Tribunal Administratif de Nancy — Décision N° TA54-2302083

mardi 27 mai 2025

JuridictionTribunal Administratif de Nancy
SectionTribunal Administratif de Nancy
N° DossierTA54-2302083
TypeDécision
RecoursPlein contentieux
FormationChambre 3
Avocat requérantSCP BENOIT OLSZOWIAK

Résumé IA

Le Tribunal Administratif de Nancy a rejeté la requête de M. B, militaire de l'armée de l'air, qui demandait une indemnité globale de 91 500 euros en réparation de préjudices consécutifs à un accident de service survenu le 11 novembre 2013. Le tribunal a jugé que les préjudices invoqués (souffrances endurées, préjudice esthétique, d'agrément, sexuel, de carrière et moral) étaient déjà couverts par la pension militaire d'invalidité perçue par le requérant, conformément aux dispositions du code des pensions militaires d'invalidité et des victimes de la guerre et du code de la défense. La solution retenue est le rejet des conclusions indemnitaires, le tribunal estimant que l'offre d'indemnisation de l'administration était suffisante et que les préjudices distincts n'étaient pas établis.

Texte intégral

Vu la procédure suivante :

Par une requête, enregistrée le 21 septembre 2022 sous le n° 2206243 au greffe du tribunal administratif de Strasbourg et transmise par une décision du 7 juillet 2023 de la présidente de la première chambre, au tribunal administratif de Nancy, qui l'a enregistrée le même jour sous le n° 2302083, M. A B, représenté par Me Benoit, demande au tribunal :

1°) de condamner l'Etat à lui verser une indemnité globale de 91 500 euros en réparation des préjudices qu'il estime avoir subis du fait de son accident de service du 11 novembre 2013 ;

2°) de mettre à la charge de l'Etat la somme de 3 000 euros au titre de l'article L. 761-1 du code de justice administrative.

Il soutient que :

- il a été victime d'un accident de service et est fondé à solliciter une indemnisation complémentaire à la pension militaire d'invalidité qu'il perçoit réparant des chefs de préjudices distincts ;

- les souffrances endurées, évaluées à 4/7 par l'expert, doivent être indemnisées par l'octroi d'une somme de 20 000 euros, compte tenu de son immobilisation durant six semaines, liée à deux interventions chirurgicales, du port d'un corset durant six mois, des traitements et de la rééducation longue et douloureuse ;

- l'administration s'est livrée à une appréciation erronée de son préjudice esthétique permanent, évalué par l'expert à 0,5/7, qui justifie l'allocation d'une indemnité de 1 500 euros, la première expertise n'ayant pas pris en compte les cicatrices liées à la seconde intervention chirurgicale ;

- il subit un préjudice d'agrément important lié à l'impossibilité de continuer à pratiquer les activités sportives et de loisirs auxquelles il se livrait avant son accident, évalué de manière insuffisante par l'administration, qui justifie l'allocation d'une indemnité de 5 000 euros ;

- en lui proposant une somme de 2 000 euros au titre de son préjudice sexuel, l'administration a sous-évalué son préjudice, dont l'indemnisation doit être portée à 5 000 euros ;

- il a subi un préjudice de carrière, devant être indemnisé à hauteur de 50 000 euros, lié à la perte des primes liées aux opérations extérieures, à sa mutation géographique pour raison de santé à la base aérienne 701, à la perte de chance d'être promu au grade de sergent fusilier dans les commandos et de reconversion professionnelle ;

- son préjudice moral est établi, pour un montant de 10 000 euros, eu égard à l'incidence de son état physique sur ses relations familiales.
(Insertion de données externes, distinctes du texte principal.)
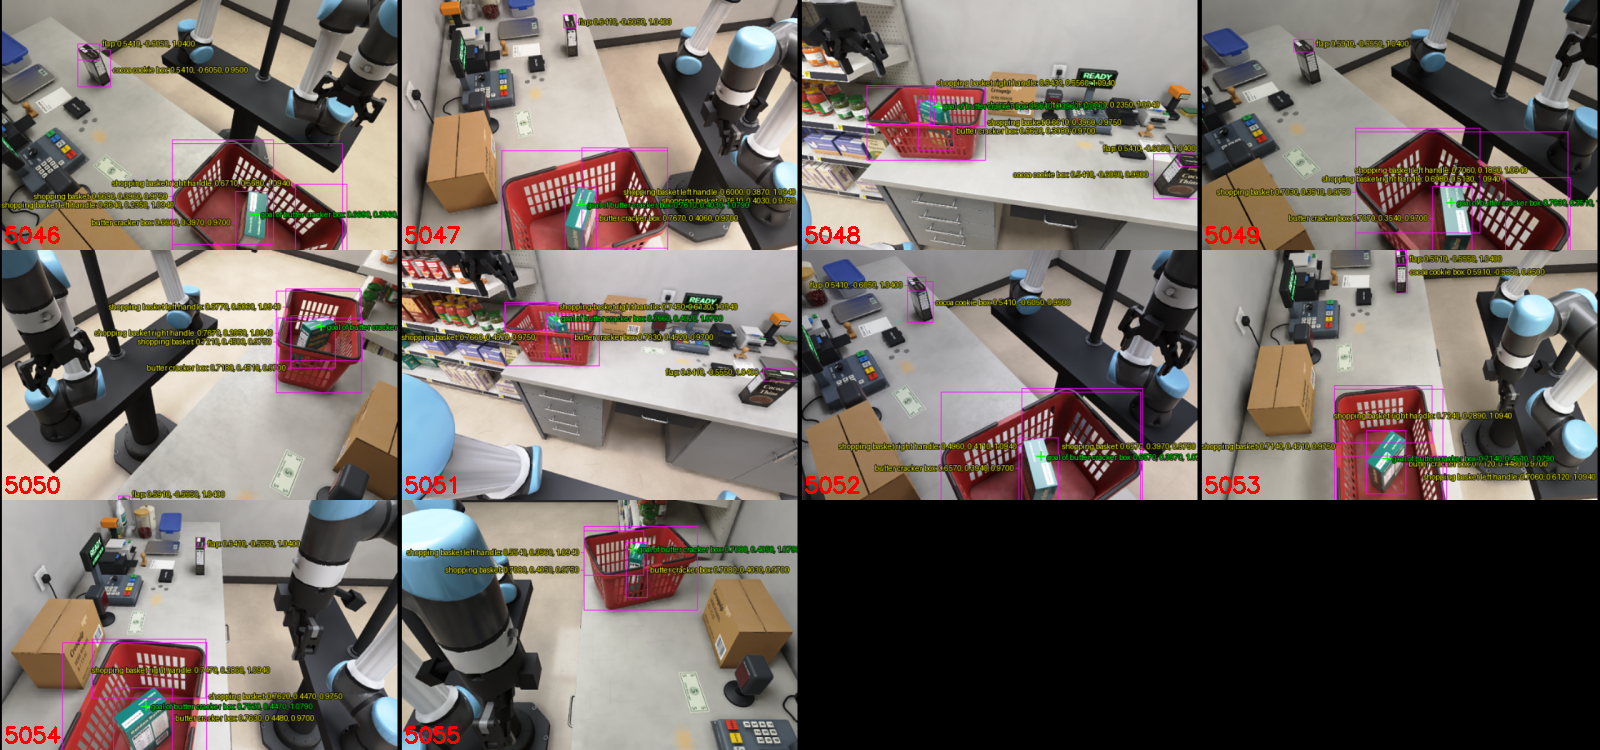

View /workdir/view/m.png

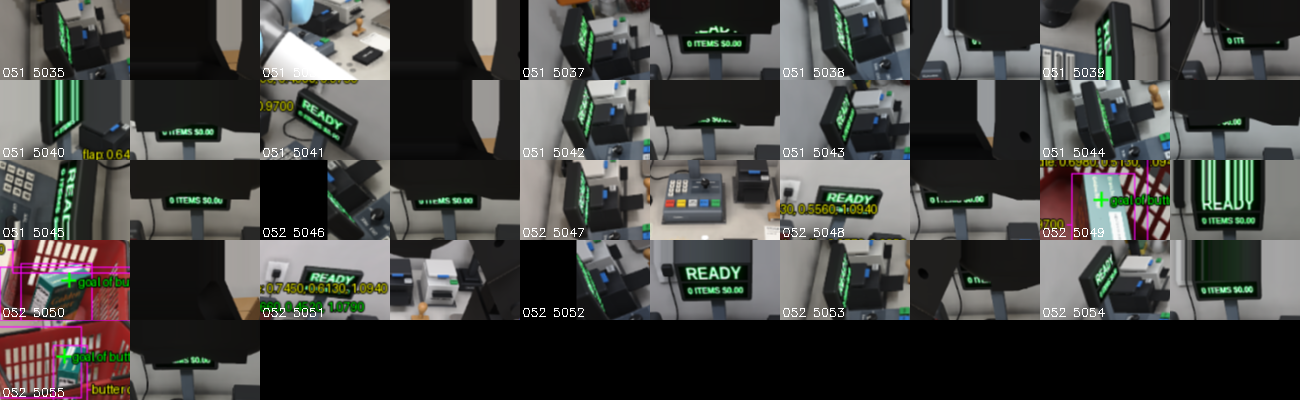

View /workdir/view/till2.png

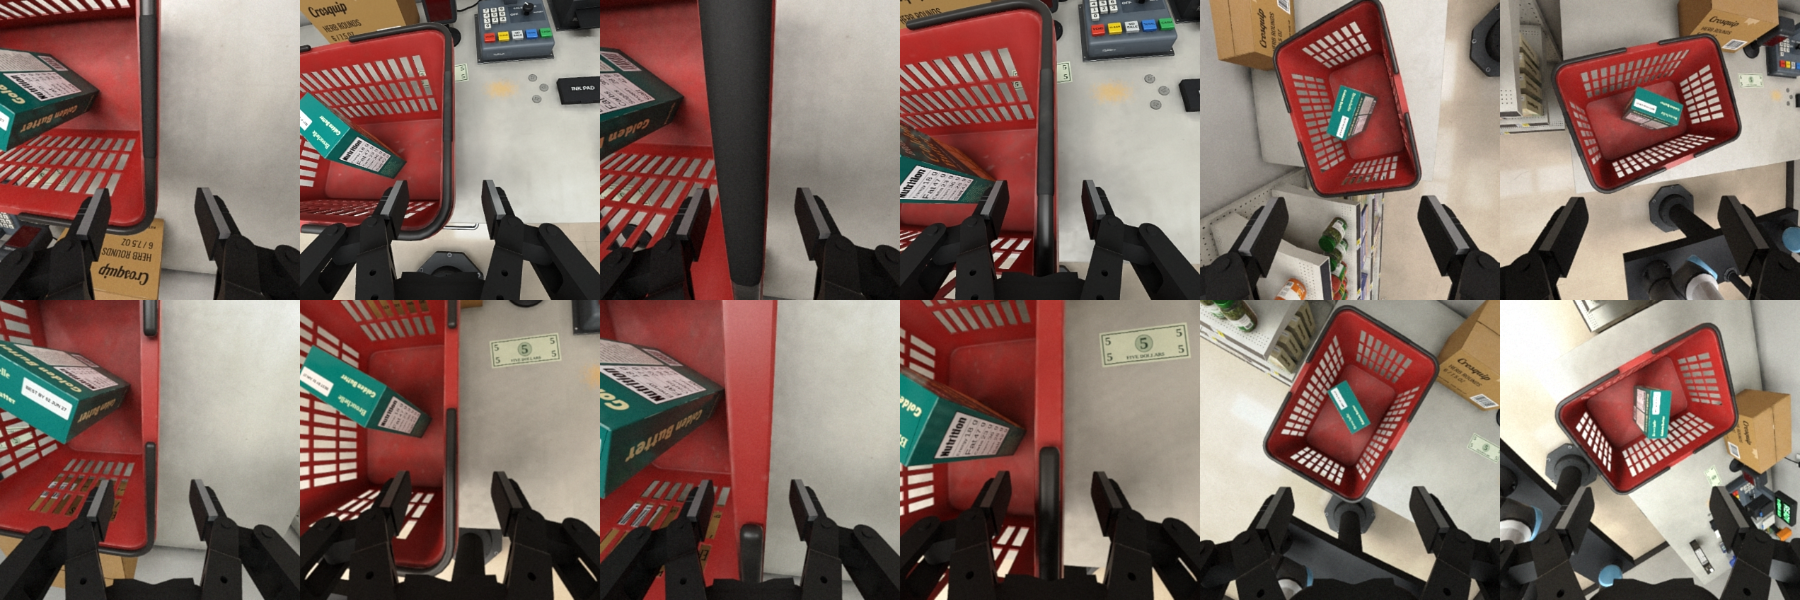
Par un mémoire en défense, enregistré le 5 décembre 2023, le ministre des armées conclut au rejet de la requête.

Il fait valoir que les moyens soulevés par M. B ne sont pas fondés.

Vu les autres pièces du dossier.

Vu :

- le code de la défense ;

- le code des pensions militaires d'invalidité et des victimes de la guerre ;

- le code de justice administrative.

Les parties, qui ont été régulièrement averties du jour de l'audience, n'étaient ni présentes ni représentées.

Ont été entendus au cours de l'audience publique :

- le rapport de Mme Bourjol,

- les conclusions de Mme Cabecas, rapporteure publique.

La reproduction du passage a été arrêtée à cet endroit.